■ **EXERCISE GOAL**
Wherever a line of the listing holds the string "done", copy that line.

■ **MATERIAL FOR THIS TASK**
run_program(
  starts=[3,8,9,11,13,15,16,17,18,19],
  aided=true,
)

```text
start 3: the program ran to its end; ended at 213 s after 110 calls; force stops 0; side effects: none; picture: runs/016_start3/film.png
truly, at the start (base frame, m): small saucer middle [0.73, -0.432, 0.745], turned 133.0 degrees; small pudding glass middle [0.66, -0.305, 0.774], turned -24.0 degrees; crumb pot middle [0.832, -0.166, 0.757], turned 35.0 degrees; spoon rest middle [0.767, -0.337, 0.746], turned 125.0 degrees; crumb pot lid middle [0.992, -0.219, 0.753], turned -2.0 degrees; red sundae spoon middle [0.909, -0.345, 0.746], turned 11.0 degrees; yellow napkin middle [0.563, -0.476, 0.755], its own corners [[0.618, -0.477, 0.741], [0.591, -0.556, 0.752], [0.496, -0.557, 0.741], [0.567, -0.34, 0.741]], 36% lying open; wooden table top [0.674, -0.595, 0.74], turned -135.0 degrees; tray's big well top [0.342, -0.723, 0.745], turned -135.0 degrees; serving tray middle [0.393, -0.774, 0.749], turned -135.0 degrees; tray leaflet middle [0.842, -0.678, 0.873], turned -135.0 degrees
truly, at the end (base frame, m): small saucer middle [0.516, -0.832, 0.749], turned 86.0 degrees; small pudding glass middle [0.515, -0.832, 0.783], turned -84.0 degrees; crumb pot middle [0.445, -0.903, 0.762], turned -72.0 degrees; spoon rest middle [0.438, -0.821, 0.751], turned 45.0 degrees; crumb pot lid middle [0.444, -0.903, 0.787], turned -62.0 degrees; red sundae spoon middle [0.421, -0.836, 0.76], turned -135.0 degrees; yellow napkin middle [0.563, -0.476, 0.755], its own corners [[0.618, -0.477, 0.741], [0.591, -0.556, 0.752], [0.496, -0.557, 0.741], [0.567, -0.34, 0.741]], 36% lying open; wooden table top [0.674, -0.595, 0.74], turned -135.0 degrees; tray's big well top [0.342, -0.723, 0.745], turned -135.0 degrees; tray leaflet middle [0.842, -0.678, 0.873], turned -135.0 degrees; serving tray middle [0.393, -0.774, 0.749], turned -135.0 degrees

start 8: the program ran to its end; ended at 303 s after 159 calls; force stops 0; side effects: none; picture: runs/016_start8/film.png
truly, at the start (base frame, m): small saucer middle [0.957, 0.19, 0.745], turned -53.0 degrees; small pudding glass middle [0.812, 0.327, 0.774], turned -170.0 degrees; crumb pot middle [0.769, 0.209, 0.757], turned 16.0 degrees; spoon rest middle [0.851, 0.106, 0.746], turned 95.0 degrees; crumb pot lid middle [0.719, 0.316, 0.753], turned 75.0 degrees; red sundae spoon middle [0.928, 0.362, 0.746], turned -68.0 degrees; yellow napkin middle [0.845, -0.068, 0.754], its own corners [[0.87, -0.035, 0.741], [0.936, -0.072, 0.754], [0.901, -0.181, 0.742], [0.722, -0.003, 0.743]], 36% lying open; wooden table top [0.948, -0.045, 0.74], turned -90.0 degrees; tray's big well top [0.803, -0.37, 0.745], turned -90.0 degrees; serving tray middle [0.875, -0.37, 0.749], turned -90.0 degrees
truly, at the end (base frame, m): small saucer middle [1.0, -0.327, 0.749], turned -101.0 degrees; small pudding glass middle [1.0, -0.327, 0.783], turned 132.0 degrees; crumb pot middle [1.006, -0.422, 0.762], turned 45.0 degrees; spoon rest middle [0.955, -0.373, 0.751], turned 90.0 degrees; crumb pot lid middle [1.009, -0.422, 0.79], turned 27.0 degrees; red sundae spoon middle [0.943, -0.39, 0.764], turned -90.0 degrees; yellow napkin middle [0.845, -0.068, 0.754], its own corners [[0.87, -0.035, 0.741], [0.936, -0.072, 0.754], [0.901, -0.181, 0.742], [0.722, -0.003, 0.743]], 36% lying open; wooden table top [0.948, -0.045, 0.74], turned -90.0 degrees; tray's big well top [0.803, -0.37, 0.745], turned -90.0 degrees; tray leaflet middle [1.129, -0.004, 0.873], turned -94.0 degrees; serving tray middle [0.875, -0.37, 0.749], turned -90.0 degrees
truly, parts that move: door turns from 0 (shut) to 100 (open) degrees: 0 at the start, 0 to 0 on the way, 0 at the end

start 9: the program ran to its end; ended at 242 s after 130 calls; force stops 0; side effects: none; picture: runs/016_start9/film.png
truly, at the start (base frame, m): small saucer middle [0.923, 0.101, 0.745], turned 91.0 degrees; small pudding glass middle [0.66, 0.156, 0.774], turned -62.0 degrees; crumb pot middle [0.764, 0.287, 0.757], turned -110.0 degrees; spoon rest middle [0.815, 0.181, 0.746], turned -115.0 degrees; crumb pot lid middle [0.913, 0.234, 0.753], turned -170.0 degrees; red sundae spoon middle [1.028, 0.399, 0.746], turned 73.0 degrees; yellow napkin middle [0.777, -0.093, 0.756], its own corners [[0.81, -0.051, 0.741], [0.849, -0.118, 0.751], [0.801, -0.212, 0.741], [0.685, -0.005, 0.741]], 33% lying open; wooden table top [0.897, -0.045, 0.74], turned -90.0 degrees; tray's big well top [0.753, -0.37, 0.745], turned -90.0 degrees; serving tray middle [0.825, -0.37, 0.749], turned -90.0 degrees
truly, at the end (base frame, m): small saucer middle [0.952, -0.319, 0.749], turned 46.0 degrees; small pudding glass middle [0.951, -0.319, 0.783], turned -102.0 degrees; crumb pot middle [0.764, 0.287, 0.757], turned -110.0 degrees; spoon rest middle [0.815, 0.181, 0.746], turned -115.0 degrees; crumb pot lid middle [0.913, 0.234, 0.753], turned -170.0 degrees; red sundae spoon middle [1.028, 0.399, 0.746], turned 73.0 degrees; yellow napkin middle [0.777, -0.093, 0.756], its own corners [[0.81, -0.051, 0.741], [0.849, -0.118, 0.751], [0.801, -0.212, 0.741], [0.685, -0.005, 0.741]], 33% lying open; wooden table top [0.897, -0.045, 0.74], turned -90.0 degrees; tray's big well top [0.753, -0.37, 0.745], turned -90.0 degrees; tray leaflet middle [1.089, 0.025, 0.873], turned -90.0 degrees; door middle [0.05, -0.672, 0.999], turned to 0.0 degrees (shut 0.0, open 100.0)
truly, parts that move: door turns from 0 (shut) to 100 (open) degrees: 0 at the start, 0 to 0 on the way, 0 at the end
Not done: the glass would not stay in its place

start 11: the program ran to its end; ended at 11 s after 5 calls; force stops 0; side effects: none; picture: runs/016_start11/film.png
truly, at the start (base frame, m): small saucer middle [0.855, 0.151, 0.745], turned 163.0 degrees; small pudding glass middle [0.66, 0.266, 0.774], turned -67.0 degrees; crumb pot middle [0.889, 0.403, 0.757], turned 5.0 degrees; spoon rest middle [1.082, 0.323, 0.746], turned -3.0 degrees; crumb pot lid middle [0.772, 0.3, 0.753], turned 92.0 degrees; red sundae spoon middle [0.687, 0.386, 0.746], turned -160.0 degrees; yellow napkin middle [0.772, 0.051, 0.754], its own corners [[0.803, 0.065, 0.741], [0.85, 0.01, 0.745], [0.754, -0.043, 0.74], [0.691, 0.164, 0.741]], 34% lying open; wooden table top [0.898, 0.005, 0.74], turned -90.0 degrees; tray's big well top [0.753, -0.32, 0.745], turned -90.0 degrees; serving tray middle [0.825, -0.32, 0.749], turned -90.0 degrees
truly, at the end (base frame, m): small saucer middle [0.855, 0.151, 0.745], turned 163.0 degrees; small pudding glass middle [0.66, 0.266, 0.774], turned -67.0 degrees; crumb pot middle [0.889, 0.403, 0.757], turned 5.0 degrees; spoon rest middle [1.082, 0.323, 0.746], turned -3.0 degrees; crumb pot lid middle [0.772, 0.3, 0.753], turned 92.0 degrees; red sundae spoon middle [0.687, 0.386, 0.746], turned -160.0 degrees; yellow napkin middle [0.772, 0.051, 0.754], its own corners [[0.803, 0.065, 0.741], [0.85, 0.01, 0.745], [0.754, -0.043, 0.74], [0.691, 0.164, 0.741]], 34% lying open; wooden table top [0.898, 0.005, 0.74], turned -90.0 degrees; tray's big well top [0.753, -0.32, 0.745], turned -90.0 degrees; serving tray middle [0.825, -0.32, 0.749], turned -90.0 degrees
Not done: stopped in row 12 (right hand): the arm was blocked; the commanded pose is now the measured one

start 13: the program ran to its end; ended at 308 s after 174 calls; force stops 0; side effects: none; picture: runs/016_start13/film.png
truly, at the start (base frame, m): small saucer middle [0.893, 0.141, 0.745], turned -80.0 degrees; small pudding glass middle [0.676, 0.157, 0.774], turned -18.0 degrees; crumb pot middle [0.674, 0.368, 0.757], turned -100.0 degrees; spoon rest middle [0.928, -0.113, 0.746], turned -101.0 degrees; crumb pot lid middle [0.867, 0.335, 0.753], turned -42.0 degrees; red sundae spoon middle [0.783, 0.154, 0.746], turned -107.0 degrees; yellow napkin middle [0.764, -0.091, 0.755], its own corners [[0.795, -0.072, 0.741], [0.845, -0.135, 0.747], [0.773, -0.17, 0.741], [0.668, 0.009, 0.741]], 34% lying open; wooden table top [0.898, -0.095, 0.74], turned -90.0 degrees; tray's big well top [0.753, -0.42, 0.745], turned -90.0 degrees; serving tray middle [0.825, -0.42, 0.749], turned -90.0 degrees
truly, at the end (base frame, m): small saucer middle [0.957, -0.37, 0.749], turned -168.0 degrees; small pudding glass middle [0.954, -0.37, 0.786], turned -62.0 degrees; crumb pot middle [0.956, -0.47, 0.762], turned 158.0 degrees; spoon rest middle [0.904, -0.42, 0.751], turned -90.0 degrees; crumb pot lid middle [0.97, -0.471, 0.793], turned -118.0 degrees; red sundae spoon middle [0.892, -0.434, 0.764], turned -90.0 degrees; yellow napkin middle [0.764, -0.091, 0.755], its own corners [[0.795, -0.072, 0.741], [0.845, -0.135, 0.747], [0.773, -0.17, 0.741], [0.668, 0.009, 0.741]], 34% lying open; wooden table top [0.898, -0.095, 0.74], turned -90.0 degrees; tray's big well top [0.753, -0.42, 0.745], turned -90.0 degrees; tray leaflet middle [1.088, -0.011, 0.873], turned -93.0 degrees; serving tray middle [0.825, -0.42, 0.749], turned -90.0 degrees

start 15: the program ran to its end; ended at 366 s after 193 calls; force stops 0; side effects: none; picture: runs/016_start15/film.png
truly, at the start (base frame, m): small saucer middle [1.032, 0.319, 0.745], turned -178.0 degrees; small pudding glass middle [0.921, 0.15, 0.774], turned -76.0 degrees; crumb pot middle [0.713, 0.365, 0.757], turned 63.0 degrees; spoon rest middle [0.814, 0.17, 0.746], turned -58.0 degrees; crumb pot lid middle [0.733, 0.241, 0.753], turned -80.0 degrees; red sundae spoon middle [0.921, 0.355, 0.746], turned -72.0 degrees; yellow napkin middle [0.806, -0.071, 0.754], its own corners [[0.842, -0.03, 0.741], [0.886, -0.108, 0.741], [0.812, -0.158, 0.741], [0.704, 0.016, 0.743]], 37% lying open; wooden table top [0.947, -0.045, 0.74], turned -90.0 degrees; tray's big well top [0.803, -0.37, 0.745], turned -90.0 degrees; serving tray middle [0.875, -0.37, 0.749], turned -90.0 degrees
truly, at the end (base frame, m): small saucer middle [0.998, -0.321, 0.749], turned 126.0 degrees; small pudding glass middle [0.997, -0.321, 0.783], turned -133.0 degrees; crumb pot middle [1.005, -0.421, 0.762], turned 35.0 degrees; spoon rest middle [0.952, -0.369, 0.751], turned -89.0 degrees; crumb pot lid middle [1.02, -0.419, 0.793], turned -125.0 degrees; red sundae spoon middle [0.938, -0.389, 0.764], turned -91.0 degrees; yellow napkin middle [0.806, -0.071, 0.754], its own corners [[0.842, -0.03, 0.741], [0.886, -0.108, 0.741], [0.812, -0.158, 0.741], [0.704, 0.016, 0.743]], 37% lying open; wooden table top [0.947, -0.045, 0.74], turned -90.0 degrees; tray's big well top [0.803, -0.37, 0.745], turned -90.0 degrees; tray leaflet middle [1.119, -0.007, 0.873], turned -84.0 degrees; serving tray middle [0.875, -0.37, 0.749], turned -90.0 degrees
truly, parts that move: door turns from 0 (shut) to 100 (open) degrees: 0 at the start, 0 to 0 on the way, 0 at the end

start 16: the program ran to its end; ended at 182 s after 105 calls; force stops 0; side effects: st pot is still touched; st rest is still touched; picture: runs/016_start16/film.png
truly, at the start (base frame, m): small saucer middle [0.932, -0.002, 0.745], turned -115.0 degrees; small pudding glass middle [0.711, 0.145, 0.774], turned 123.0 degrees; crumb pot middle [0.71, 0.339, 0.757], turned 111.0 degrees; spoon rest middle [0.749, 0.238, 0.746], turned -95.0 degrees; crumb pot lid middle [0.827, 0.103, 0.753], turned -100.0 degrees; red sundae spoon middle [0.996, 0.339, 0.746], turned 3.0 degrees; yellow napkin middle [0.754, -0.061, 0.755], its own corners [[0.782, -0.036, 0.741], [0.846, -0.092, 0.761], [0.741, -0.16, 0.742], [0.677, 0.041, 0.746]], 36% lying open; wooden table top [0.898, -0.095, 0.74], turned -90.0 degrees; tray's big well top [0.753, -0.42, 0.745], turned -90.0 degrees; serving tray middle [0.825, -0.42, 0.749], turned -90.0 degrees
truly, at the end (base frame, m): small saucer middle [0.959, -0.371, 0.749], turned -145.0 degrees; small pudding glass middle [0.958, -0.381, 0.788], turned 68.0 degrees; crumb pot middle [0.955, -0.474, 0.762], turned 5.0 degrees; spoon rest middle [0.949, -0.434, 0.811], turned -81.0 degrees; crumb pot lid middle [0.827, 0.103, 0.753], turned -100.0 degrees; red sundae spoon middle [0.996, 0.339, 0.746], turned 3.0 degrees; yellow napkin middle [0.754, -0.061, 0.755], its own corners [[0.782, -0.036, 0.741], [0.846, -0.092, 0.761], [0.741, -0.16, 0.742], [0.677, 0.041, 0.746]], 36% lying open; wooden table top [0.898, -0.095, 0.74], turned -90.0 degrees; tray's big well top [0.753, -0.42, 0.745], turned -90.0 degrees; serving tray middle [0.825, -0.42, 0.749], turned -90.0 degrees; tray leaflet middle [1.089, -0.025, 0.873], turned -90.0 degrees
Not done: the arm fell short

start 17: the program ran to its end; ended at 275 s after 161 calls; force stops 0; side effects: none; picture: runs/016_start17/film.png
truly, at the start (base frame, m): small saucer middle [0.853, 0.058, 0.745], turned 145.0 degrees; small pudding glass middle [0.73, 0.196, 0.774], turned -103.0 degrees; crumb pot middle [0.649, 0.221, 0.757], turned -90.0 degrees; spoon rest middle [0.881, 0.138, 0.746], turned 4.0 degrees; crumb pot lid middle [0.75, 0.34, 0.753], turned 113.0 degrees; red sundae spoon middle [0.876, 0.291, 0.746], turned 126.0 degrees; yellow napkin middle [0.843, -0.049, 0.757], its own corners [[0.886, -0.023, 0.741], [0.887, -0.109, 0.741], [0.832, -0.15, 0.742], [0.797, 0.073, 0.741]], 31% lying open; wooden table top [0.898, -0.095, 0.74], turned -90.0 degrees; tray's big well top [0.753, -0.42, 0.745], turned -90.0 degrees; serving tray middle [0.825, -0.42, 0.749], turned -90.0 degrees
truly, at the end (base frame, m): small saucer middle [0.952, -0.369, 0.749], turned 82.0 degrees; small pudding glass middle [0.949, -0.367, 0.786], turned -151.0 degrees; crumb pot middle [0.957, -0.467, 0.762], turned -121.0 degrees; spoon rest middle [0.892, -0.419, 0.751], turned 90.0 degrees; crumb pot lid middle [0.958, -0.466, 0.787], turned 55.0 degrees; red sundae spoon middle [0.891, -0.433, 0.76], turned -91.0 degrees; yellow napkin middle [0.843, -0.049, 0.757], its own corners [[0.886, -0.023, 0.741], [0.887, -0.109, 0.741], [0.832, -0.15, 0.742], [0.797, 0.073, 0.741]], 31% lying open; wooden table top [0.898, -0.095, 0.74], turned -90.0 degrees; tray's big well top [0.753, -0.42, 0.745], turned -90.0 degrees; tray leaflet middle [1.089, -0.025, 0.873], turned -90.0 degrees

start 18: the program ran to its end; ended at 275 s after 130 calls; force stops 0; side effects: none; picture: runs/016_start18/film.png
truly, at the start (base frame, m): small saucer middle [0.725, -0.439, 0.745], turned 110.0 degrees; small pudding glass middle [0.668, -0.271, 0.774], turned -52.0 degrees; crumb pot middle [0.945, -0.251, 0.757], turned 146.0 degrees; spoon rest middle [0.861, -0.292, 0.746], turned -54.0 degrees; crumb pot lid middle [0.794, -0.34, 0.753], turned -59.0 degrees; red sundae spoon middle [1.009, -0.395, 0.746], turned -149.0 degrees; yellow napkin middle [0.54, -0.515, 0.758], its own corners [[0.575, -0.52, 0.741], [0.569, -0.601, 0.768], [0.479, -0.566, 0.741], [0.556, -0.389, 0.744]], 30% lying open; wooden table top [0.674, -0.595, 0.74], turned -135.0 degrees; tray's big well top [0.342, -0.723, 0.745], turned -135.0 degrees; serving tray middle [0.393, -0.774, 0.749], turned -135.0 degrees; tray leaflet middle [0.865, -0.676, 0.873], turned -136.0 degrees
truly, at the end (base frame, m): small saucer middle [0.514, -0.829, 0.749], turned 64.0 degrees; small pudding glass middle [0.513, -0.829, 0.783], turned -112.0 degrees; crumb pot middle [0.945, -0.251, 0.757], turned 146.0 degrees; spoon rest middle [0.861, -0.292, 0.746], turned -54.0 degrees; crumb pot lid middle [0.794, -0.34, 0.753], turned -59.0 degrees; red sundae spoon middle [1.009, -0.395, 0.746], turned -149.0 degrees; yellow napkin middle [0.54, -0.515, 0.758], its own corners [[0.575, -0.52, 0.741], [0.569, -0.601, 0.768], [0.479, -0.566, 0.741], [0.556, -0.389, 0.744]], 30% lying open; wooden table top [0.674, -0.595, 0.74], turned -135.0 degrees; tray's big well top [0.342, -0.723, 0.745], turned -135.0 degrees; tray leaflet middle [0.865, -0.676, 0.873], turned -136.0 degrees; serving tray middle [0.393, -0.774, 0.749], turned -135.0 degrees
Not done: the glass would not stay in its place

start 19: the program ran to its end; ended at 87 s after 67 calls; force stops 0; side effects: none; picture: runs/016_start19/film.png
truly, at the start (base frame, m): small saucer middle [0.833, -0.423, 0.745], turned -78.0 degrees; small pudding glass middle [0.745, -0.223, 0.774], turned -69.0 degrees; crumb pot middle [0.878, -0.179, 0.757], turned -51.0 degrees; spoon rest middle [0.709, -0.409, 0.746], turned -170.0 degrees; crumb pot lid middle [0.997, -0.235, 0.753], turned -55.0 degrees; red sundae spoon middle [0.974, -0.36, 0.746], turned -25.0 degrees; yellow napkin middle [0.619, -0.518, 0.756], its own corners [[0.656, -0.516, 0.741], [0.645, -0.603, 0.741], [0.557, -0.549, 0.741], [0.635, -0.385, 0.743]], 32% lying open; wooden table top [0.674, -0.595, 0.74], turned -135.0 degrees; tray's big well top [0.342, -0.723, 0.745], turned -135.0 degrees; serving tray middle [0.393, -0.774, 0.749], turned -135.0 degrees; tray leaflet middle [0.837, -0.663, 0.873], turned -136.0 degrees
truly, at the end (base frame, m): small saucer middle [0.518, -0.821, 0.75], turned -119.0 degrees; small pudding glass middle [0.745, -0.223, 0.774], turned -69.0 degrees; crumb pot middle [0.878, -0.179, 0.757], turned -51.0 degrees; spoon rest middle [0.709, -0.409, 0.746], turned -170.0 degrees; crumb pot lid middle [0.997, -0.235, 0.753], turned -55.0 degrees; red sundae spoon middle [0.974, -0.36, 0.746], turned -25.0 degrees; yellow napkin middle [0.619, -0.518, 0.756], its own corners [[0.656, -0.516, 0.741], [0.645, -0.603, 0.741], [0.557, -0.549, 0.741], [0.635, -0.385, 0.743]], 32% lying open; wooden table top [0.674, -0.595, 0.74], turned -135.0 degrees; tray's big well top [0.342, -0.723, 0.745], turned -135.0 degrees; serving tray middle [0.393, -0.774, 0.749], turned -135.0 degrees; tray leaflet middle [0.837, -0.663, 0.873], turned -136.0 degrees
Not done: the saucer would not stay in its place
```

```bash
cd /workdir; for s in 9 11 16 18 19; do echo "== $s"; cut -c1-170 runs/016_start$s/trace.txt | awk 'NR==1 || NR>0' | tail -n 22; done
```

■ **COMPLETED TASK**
Not done: the glass would not stay in its place
Not done: stopped in row 12 (right hand): the arm was blocked; the commanded pose is now the measured one
Not done: the arm fell short
Not done: the glass would not stay in its place
Not done: the saucer would not stay in its place
cd /workdir; for s in 9 11 16 18 19; do echo "== $s"; cut -c1-170 runs/016_start$s/trace.txt | awk 'NR==1 || NR>0' | tail -n 22; done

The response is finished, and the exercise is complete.